Close Reading and Core Passages

  • The claim that “morality itself, however, has been regarded as something given”
    • Morality is not derived from first principles alone but is seen as already established by culture, church, and zeitgeist; people justify what they already believe.
    • Morality is an expression of emotions and power dynamics, not a neutral rational construct.
  • The problem of establishing morality’s proposition
    • Nietzsche critiques attempts to found morality on rational propositions; instead, morality rests on instinct and the will to power.
  • The “paradigm” of moral justification
    • “What is estimable in me is that I know how to obey” (a Kantian sense used to illustrate how some moral systems simply reinforce obedience rather than genuine virtue).
    • He argues that moral systems are “sign language of emotions” that mask underlying motives.
  • The relationship between instinct and reason in moral judgment
    • Socrates’ approach to moral inquiry shows the difficulty of articulating motives; Nietzsche argues people cannot fully separate motives from instincts.
    • The irony that reason often serves to rationalize preexisting instincts rather than independently determine moral truth.
  • The role of love and sublimation in moral life
    • Nietzsche notes that Christian sentiment can sublimate instinctual sexual impulse into love, a paradox of moral psychology within Christian culture.

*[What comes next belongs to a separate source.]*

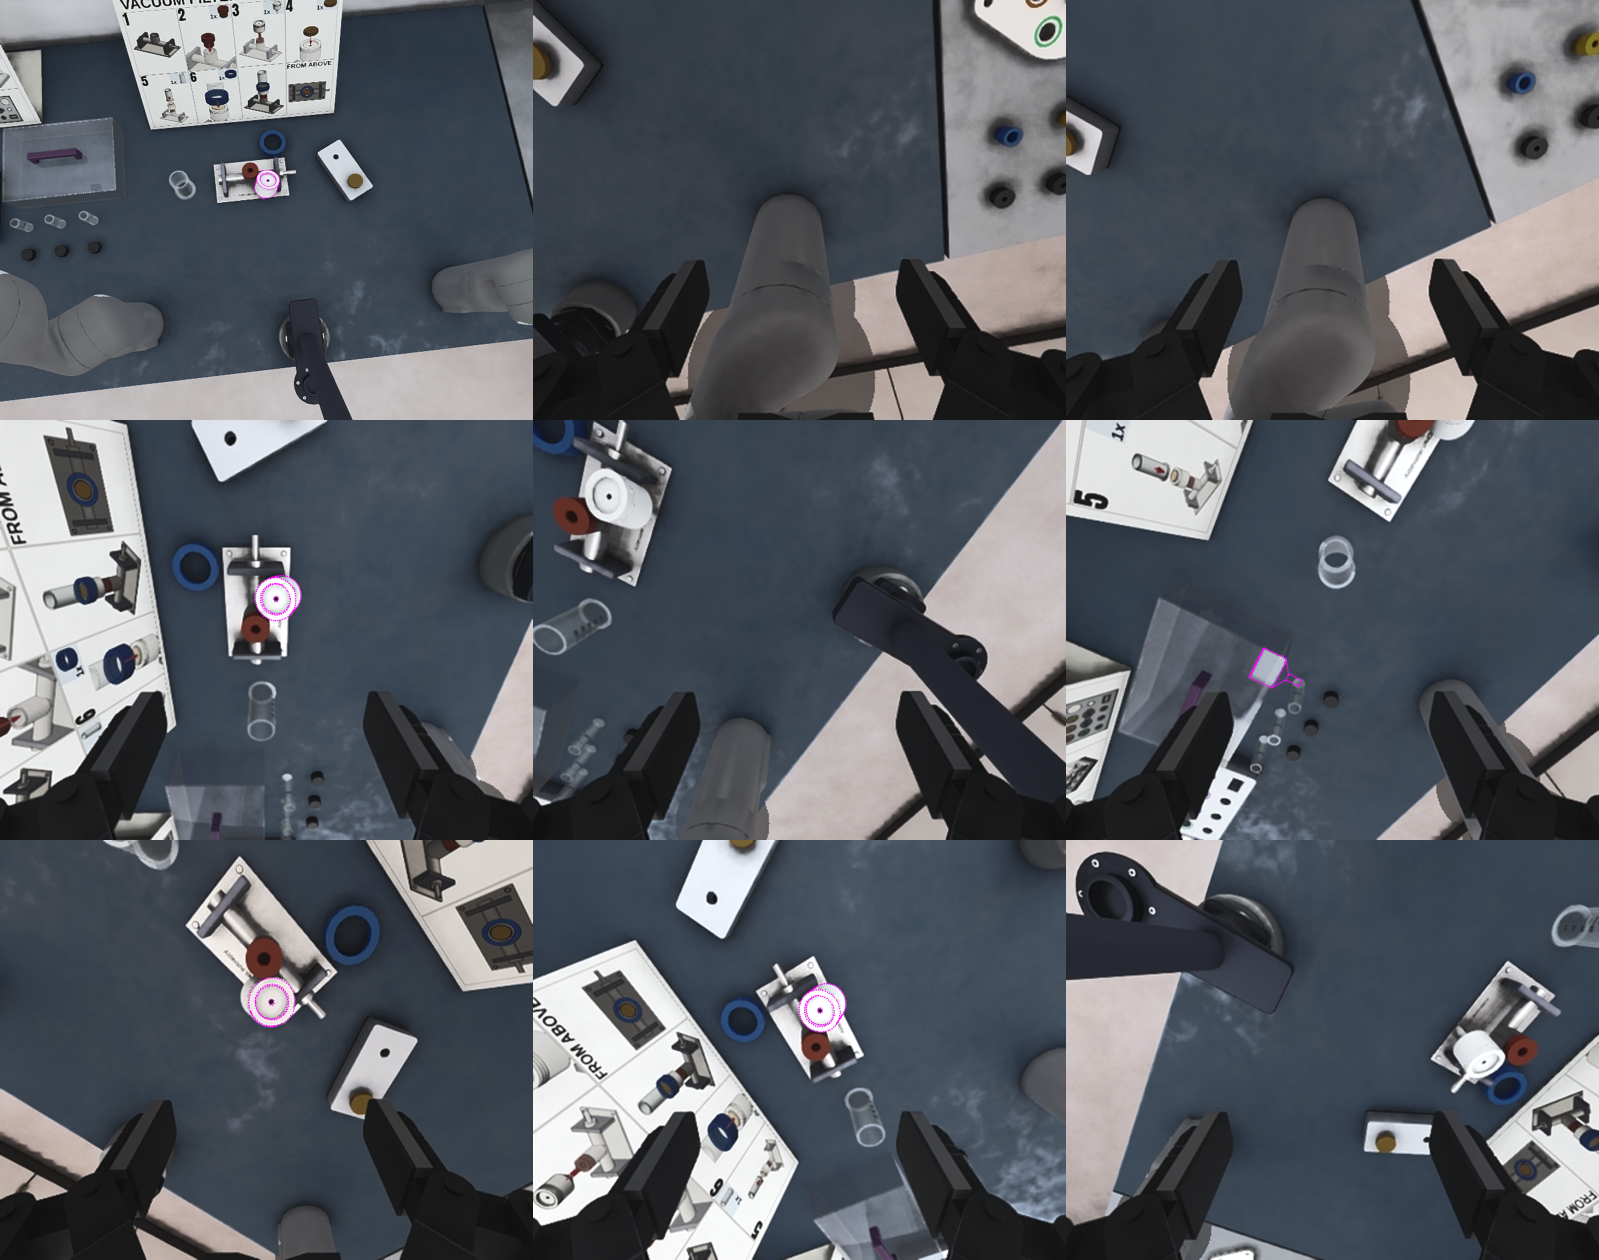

The Grapes/Appples Analogy and Other Illustrations

  • Grapes/apples analogy for will to power and competition
    • When one person struggles up a tree and cannot get the fruit, they rationalize victory or resign; another person climbs and gets the fruit—this triggers resentment, envy, and the creation of slave morality to restrain the superior actor.
    • The key point: the inferior’s resentment motivates the redefinition of morality to keep the superior down.
  • Meekness and virtue (Christian symbolism)
    • “Meek shall inherit the earth” is unpacked: meekness derives from power restrained and directed toward others; true virtue requires the power to act virtuously, not mere lack of power.
    • The cross is used to illustrate virtue as power under control for the sake of others, showing agency even in sacrifice.

Application and Relevance

  • Practical relevance and limitations
    • Nietzsche’s model is not a guide for how to live in a vacuum; social, familial, and environmental contexts shape value formation.
    • The “will to power” must be understood in relation to the call to love and serve others; power should be used for others, not merely for self-advancement.
  • The modern critique and potential misreadings
    • Some readers repurpose Nietzsche to support social Darwinism or elitist politics; the lecture warns against simplistic readings (and notes misreadings in later uses, including historical misappropriations).
    • The lecturer emphasizes that Nietzsche can be read critically to extract useful insights about authenticity, self-mformation, and honest living—without embracing all implications.

Reading Strategy and Pedagogical Goals

  • The professor’s aims in assigning difficult texts
    • Expose students to challenging ideas, even if they disagree, to train close reading and critical thinking.
    • Demonstrate how to extract constructive insights from controversial or flawed theories.
  • How to approach Nietzsche in practice
    • Identify core claims (instinct, will to power, master/slave morality, Ubermensch, death of God) and how they interrelate.
    • Distinguish descriptive claims (how Nietzsche thinks people actually operate) from normative claims (how we ought to live), and evaluate the tensions.